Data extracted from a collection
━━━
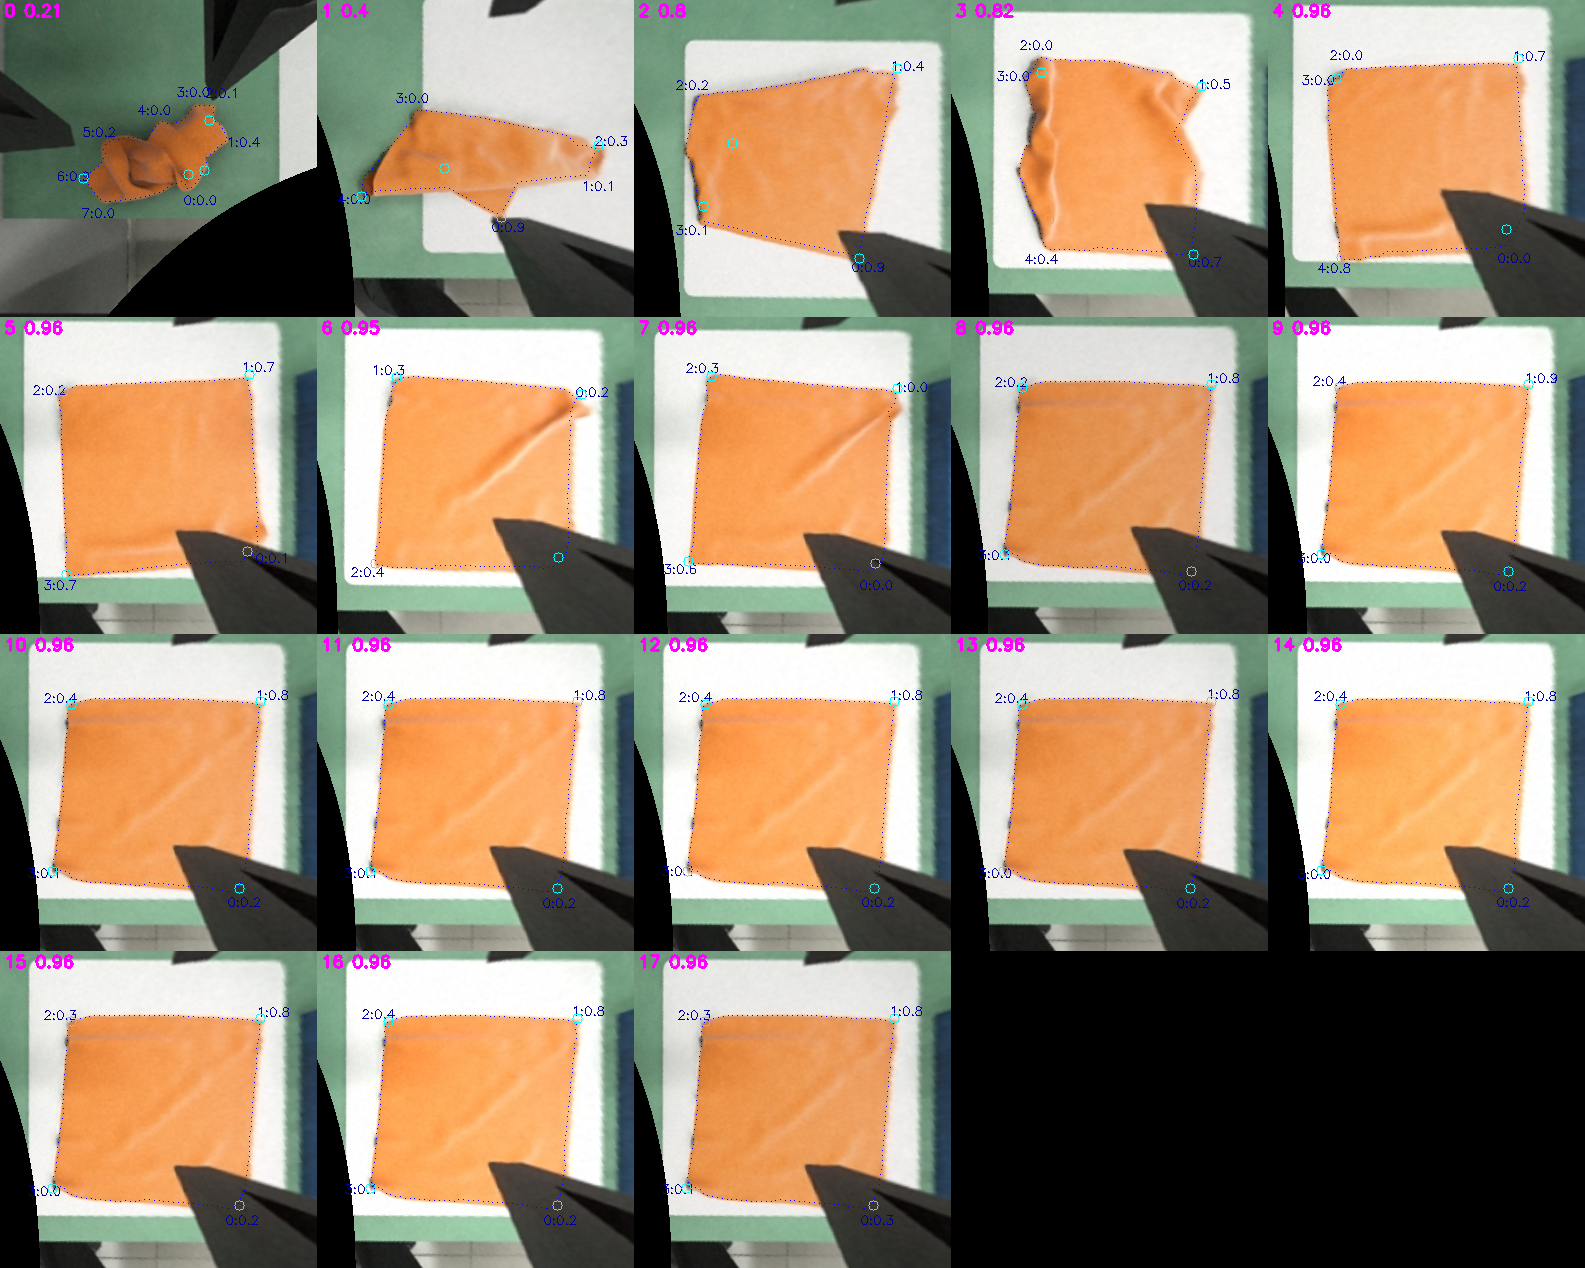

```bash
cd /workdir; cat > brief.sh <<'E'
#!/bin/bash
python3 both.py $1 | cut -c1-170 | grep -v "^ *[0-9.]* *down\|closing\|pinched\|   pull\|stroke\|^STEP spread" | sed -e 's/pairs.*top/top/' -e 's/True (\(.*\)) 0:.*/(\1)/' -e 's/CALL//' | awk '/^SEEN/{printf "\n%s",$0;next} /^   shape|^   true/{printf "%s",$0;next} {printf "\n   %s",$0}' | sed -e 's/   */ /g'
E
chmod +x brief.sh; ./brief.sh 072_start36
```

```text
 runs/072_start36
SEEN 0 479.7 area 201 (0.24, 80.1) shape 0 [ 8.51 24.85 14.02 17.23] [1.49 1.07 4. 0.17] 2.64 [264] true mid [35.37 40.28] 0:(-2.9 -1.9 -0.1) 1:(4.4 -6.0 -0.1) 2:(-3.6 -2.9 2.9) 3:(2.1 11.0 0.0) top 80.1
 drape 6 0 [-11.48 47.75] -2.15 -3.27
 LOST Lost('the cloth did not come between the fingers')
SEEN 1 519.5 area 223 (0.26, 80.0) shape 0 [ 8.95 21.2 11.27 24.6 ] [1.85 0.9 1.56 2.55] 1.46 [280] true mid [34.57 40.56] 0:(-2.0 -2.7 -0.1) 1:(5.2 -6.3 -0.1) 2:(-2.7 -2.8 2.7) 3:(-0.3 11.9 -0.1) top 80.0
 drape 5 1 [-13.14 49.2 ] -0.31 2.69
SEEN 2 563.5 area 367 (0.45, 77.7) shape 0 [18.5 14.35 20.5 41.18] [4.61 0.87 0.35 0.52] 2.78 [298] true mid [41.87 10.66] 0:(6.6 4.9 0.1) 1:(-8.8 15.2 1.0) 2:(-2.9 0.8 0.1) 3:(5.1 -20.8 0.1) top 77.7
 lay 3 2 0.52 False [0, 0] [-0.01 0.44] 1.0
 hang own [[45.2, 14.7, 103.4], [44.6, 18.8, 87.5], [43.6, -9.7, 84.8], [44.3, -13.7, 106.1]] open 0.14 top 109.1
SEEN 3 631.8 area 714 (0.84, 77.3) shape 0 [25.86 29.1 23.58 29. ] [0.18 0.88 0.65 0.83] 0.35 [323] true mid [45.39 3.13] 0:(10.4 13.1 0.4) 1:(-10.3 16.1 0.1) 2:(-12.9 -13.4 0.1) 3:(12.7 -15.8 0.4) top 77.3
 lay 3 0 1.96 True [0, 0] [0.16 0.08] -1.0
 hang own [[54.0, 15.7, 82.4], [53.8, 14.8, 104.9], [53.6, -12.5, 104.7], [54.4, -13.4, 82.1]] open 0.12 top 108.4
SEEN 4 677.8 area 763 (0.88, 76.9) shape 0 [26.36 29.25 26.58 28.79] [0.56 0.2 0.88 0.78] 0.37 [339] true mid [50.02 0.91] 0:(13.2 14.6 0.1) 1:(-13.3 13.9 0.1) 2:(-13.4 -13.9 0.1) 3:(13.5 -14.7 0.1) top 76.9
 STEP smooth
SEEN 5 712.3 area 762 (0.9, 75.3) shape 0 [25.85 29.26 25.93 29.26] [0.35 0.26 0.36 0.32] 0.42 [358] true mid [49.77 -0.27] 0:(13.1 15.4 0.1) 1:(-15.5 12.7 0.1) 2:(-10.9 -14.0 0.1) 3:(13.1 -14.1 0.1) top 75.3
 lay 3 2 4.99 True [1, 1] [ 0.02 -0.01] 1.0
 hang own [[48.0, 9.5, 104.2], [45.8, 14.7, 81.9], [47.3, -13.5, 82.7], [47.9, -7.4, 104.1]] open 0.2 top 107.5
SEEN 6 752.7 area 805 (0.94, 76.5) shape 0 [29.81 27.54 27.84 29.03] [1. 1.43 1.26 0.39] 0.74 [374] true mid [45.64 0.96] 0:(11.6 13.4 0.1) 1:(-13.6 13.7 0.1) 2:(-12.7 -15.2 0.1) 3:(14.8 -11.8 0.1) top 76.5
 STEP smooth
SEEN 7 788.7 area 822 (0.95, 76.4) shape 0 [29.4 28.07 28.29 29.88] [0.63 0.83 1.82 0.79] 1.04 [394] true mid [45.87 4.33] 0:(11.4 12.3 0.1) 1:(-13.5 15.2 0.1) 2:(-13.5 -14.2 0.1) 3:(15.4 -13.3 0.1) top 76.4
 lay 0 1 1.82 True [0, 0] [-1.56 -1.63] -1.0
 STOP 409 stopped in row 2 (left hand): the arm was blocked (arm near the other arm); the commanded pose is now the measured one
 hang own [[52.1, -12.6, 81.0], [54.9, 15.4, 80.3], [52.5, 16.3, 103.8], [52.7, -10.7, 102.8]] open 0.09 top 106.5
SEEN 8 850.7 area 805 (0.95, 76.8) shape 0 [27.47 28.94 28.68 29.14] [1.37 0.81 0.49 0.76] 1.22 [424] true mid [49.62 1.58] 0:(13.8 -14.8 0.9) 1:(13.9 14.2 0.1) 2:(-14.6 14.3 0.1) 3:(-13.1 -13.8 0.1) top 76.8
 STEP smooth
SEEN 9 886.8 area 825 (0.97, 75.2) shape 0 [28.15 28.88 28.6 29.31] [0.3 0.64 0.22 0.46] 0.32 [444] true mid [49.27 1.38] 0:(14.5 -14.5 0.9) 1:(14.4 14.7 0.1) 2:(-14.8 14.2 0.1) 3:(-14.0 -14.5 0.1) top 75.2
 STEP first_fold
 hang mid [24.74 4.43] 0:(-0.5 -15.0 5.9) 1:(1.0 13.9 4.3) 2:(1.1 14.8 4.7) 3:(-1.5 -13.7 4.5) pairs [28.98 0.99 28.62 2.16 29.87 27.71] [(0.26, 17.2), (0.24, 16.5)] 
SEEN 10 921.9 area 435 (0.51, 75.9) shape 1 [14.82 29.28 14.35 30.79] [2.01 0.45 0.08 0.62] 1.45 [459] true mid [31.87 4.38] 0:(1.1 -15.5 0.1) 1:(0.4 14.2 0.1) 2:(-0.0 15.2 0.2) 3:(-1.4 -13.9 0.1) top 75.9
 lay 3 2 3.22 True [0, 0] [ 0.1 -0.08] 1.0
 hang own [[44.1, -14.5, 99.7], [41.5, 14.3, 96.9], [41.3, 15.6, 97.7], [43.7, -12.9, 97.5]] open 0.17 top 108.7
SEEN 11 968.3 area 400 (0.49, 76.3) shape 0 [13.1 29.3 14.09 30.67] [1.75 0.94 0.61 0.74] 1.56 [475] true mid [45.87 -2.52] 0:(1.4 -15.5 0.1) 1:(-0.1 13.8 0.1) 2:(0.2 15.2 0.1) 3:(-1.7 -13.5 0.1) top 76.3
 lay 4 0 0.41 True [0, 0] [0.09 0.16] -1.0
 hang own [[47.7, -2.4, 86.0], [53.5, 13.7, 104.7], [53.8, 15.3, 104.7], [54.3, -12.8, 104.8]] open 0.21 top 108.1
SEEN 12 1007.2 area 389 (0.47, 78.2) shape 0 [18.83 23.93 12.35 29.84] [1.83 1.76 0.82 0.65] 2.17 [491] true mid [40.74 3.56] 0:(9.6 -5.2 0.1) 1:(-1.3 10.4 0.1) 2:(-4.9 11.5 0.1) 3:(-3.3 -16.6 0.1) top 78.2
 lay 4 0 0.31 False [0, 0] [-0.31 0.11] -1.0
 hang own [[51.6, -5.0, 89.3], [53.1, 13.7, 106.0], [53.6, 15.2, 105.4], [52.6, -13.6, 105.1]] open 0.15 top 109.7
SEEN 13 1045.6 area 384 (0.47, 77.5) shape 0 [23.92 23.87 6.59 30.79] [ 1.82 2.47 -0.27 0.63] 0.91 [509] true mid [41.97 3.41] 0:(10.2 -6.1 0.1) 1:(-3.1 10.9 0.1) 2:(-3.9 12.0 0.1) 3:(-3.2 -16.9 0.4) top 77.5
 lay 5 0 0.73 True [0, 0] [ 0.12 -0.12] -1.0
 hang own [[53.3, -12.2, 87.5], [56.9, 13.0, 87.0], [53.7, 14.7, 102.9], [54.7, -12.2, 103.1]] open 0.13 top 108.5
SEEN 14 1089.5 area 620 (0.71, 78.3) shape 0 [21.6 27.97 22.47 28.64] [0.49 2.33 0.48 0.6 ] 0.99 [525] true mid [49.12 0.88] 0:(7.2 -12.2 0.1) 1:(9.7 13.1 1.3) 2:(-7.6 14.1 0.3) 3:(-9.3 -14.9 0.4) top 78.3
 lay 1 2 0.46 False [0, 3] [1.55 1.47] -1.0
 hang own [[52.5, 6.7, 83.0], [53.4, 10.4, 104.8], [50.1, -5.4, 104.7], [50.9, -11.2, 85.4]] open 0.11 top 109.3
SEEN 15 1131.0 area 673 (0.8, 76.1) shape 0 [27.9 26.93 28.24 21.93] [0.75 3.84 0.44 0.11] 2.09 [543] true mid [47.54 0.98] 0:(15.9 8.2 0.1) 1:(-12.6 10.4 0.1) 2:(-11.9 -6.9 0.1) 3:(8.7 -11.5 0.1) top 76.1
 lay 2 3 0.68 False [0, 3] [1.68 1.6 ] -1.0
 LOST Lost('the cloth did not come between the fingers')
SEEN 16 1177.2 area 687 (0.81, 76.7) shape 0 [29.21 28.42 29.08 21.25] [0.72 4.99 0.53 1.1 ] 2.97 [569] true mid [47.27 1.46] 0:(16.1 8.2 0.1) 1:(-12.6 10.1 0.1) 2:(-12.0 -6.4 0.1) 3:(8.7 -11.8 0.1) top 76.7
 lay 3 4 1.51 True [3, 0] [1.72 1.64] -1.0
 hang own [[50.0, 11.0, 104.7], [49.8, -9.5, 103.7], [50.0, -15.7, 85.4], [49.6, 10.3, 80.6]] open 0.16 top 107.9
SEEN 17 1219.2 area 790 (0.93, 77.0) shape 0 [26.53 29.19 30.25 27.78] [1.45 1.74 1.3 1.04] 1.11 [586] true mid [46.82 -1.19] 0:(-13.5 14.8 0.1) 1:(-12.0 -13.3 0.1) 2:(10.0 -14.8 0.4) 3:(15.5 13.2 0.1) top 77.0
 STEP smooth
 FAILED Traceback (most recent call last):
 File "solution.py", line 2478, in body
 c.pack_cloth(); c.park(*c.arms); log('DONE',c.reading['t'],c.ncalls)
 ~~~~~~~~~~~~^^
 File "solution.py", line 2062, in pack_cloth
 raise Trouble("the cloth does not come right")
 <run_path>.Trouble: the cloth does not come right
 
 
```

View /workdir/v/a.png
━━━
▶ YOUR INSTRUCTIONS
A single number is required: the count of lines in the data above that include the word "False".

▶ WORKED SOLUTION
4